Thanks! Our functional goals are similar to NNVM (deep learning for all devices) but I don't know much about their technical approach. I think some of the developers are here in Seattle actually so hopefully we'll meet them at some point.

As far as differences vs TensorFlow, Keras, etc, we're not aiming to replace the developer-facing Python APIs. You can run Keras on top of PlaidML now and we're planning to add compatibility for TensorFlow and other frameworks as well. The portability (once we have Mac/Win) will help students get started quickly.
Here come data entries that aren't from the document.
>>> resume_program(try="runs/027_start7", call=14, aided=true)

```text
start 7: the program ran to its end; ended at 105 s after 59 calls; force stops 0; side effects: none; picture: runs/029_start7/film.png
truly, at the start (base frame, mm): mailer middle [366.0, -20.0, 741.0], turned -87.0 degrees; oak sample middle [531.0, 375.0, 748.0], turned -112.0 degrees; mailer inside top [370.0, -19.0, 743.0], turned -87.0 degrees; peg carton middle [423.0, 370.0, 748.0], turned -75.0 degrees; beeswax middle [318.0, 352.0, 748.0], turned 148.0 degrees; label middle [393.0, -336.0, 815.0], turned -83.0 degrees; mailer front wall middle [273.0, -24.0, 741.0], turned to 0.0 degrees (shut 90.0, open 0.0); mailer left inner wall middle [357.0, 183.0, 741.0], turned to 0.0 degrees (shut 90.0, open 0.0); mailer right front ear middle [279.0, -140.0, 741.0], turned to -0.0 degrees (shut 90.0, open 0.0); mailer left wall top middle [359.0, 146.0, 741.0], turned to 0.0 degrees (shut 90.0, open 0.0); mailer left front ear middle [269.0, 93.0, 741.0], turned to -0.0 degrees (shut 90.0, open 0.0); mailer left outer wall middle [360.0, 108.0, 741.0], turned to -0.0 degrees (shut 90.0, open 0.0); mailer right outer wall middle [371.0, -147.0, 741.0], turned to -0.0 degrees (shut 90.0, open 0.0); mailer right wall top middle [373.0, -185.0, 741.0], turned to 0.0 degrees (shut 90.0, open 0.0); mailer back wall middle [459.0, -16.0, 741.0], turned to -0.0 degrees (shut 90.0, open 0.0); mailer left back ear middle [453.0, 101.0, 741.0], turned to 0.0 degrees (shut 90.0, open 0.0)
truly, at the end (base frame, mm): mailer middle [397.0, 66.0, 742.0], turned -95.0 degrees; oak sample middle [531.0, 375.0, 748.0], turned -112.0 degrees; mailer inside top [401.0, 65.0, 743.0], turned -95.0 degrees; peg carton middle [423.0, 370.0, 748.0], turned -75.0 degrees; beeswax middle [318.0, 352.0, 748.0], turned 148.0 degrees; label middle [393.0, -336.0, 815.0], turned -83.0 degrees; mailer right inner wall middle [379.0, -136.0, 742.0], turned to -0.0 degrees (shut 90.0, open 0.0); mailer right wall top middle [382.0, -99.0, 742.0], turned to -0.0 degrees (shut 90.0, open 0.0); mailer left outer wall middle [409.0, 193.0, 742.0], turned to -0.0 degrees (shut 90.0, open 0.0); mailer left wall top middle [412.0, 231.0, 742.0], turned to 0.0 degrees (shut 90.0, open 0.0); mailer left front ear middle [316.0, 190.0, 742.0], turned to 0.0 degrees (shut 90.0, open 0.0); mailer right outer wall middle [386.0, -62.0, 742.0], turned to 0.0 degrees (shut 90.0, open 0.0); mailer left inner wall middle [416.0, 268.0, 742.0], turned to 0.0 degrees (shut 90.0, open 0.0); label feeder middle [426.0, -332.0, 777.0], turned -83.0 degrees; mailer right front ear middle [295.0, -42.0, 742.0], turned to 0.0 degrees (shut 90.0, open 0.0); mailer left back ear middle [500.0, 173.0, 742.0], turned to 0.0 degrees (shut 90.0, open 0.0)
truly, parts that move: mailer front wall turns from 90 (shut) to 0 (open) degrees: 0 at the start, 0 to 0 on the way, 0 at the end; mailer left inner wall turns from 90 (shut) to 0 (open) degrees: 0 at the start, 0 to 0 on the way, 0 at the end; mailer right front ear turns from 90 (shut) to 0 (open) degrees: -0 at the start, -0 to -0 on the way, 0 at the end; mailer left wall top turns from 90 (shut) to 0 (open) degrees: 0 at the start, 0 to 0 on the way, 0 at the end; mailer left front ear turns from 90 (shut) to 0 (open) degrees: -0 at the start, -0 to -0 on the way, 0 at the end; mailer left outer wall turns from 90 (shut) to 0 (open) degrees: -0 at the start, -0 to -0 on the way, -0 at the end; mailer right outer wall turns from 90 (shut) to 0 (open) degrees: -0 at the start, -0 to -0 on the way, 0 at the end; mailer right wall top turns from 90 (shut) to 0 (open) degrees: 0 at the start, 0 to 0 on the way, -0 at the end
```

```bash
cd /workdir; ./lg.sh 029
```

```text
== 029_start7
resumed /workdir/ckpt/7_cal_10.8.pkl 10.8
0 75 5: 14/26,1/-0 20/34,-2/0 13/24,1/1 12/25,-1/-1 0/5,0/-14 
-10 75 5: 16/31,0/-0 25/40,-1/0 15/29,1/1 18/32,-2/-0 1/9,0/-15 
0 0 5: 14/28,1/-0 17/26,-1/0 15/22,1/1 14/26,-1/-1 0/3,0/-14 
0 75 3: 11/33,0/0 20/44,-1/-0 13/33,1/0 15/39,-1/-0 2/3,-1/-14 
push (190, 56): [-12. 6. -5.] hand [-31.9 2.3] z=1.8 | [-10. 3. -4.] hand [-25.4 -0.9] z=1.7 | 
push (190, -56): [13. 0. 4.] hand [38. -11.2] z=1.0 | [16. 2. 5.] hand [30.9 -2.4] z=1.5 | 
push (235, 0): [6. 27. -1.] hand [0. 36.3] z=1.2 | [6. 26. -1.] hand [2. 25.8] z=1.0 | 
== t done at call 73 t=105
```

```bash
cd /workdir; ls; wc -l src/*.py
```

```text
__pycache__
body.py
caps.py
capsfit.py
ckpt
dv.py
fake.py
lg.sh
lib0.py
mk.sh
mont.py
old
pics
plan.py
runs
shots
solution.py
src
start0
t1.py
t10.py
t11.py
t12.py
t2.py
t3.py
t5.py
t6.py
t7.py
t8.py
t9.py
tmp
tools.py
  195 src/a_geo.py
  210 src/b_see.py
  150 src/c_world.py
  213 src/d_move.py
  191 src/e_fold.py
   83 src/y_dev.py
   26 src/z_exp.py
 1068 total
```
It's much easier to write kernels in our Tile language than raw OpenCL or CUDA so we think this will help speed up research as well. On the throughput side we already outrun cuDNN in some cases and it's likely we can give Volta users a boost once we add support for its tensor unit.

b33pr|8 years ago

To expand on this a bit, NNVM is mostly a graph serialization format and graph optimizer with a cuda/cudnn (and now TVM) backend. In this NNVM is very similar to XLA. Our approach handles both full graph optimization (though we have a lot of work to do there) and kernel creation and optimization through an intermediate language called Tile. TVM seems somewhat derivative of our approach, though it lacks a reasonable mechanism for optimizing kernels.

PlaidML and Tile are able to create optimal kernels for just about any architecture. This approach reduces dependencies and ensure that new hardware will just work.

We intend to have NNVM and Tensorflow backends in the future. The keras backend is only 2000 lines of code (thanks to tile).